IE 10 is no joke

Microsoft's recent work on Internet Explorer impresses me.

I put together a new workstation—including new hardware and a fresh installation of Windows 8. With Windows 8 comes IE 10, and IE 10 might be the rebirth of IE 4. Allow me to explain.

Since the dawn of the world-wide web, my heart and advocacy have been with Mozilla, then Netscape, then Mozilla again. Around 1997 to 1998, I was using Netscape 3 and then Netscape 4. This was out of willing and at times painful sacrifice since it was accepted that the chief rival at the time, Internet Explorer 4, was superior in just about every way. It supported more CSS; it was faster; its JavaScript engine didn't crash on a whim.
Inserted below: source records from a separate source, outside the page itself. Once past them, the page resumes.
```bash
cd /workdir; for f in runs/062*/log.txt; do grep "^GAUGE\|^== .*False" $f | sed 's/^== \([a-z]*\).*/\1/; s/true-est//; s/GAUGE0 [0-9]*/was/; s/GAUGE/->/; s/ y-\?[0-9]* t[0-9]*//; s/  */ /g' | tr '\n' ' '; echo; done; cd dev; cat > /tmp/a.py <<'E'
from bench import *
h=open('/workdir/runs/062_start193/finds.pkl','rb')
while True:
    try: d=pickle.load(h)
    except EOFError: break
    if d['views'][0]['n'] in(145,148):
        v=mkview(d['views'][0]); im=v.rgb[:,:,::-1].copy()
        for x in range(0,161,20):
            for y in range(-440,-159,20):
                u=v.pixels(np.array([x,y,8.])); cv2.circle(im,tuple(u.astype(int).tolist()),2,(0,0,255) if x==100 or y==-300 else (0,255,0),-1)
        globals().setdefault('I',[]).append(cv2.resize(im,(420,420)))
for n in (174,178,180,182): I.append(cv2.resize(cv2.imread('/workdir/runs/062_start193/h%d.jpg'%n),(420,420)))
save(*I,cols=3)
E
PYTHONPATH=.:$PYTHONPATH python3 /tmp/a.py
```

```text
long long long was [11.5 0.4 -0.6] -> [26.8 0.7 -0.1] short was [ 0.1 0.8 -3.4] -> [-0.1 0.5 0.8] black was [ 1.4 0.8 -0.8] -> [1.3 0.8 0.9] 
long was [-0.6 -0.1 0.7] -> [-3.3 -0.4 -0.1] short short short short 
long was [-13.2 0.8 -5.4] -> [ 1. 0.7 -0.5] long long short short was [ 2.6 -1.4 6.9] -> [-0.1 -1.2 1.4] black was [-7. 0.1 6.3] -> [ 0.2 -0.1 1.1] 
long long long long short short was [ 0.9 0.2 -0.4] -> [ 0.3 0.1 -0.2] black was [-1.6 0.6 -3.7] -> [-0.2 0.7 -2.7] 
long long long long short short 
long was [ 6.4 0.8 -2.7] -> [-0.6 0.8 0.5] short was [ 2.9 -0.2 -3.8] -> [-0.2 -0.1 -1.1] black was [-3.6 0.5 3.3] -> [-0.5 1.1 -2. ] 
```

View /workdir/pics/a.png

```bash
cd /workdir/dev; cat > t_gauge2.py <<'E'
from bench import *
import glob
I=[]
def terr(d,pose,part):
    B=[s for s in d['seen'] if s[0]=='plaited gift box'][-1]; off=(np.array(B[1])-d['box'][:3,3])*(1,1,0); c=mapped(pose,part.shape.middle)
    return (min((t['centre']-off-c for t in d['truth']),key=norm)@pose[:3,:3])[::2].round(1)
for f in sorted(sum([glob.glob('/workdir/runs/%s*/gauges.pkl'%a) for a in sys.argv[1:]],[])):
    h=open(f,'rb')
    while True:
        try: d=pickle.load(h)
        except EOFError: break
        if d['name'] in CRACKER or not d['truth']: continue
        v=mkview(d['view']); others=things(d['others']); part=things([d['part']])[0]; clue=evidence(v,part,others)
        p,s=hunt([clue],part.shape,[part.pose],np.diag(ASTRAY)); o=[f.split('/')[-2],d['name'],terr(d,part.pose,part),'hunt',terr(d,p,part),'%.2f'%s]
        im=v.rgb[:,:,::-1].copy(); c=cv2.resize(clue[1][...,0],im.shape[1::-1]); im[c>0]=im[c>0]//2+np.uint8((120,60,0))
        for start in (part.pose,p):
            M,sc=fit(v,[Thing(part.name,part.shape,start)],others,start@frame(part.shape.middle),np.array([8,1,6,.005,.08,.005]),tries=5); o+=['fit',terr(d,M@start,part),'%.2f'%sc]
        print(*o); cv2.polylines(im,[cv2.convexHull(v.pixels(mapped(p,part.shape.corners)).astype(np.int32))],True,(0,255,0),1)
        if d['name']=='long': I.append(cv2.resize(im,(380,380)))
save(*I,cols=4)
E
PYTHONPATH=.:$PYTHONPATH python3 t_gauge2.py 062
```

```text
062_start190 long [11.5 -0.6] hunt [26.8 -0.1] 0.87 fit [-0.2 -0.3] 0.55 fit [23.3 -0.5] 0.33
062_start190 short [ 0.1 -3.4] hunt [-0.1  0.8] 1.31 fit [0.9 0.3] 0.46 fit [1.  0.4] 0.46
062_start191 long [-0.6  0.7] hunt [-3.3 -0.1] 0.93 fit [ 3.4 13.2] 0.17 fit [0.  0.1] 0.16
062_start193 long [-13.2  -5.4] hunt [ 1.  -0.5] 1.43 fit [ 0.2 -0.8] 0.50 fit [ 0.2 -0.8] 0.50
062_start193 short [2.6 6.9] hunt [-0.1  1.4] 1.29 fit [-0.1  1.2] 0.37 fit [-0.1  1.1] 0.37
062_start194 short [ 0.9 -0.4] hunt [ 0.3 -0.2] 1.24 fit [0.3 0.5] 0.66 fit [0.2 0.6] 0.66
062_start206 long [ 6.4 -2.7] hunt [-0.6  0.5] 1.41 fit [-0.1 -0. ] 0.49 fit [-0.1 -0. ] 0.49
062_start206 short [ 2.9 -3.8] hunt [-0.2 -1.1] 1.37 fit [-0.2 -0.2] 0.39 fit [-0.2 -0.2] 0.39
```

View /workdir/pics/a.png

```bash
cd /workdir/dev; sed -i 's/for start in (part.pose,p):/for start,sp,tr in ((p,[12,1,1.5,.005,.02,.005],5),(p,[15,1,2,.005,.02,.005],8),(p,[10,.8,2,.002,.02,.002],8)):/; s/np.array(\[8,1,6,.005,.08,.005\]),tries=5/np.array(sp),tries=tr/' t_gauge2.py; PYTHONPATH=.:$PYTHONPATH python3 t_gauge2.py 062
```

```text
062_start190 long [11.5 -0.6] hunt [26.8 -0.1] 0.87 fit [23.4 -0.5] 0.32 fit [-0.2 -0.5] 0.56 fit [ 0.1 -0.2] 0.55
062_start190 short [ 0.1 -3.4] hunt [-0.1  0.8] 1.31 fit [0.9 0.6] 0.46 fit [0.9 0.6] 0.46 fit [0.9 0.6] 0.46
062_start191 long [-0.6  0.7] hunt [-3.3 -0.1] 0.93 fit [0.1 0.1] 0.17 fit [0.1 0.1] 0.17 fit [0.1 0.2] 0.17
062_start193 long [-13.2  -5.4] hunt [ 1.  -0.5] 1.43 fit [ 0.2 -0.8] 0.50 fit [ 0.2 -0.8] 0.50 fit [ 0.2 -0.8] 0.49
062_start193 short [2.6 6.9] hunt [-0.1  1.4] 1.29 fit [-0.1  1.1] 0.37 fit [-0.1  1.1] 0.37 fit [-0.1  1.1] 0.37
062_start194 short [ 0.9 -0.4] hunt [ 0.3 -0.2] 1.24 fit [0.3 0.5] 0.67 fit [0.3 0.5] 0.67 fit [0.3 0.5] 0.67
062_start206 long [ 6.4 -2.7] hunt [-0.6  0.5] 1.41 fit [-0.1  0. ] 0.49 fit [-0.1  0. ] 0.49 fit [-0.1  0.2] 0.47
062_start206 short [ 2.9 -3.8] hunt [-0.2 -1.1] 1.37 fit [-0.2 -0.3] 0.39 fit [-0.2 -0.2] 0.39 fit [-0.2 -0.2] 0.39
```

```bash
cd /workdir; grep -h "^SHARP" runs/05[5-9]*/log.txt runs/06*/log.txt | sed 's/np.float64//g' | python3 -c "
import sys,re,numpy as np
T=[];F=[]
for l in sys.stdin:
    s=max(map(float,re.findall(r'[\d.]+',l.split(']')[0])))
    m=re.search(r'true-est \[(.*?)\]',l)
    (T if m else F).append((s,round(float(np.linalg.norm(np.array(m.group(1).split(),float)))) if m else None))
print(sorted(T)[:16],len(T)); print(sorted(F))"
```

When Microsoft went dormant in 2001 (thank you, DOJ and EU), it took Internet Explorer along with it. IE development essentially halted at version 6.

So Netscape/Mozilla (revived as a Phoenix, or Firebird, or Firefox, or whatever) caught up and surpassed Internet Explorer. This gave me and others like me the privilege of sneering at those who had years ago mocked us.

Eventually Microsoft snapped out of their government-fearing coma. Since then, they've been the ones working on catching up. They still have a lot of ground to cover, but they are closing the gap quickly.

Internet Explorer 10 is a major step forward for Internet Explorer. So major that I am tempted by it once again. Had they merely caught up in features, I would have welcomed it as a web developer, but I still wouldn't use it.

But they didn't catch up on features alone. The rendering speed is fast. Fast.

Do I stay vigilant in resisting? Do I stick with Aurora (or worse, Chrome)? Or do I give in to the tempting speed?

It depends. There are still some odd limitations in IE 10. For example, SVG declarative animation (SMIL), the mechanism driving the background animation on this site, is not supported.

Plus I would need to get comfortable with its user interface quirks (whereas I am already familiar with Firefox's quirks).

To get acquainted with IE 10, I have adapted this site's style-sheet to its liking. Here is how it looks:

IE 10 is blisteringly fast at CSS transition animations, such as the animation between the topic sections of this blog using the menu at the bottom left. On my new hardware, I'd estimate it pulls off twice as many frames per second as Aurora and Chrome.

You have to see it first-hand, but one way I can characterize it in words is: it seems animations are utterly effortless for IE 10.

And I think that's part of it—IE 10 does a great deal of its rendering work on the GPU. Of course, Aurora uses the GPU as well, which I believe is why it's generally faster than Chrome. But IE 10 sets a benchmark.

Setting a benchmark counts for something, right?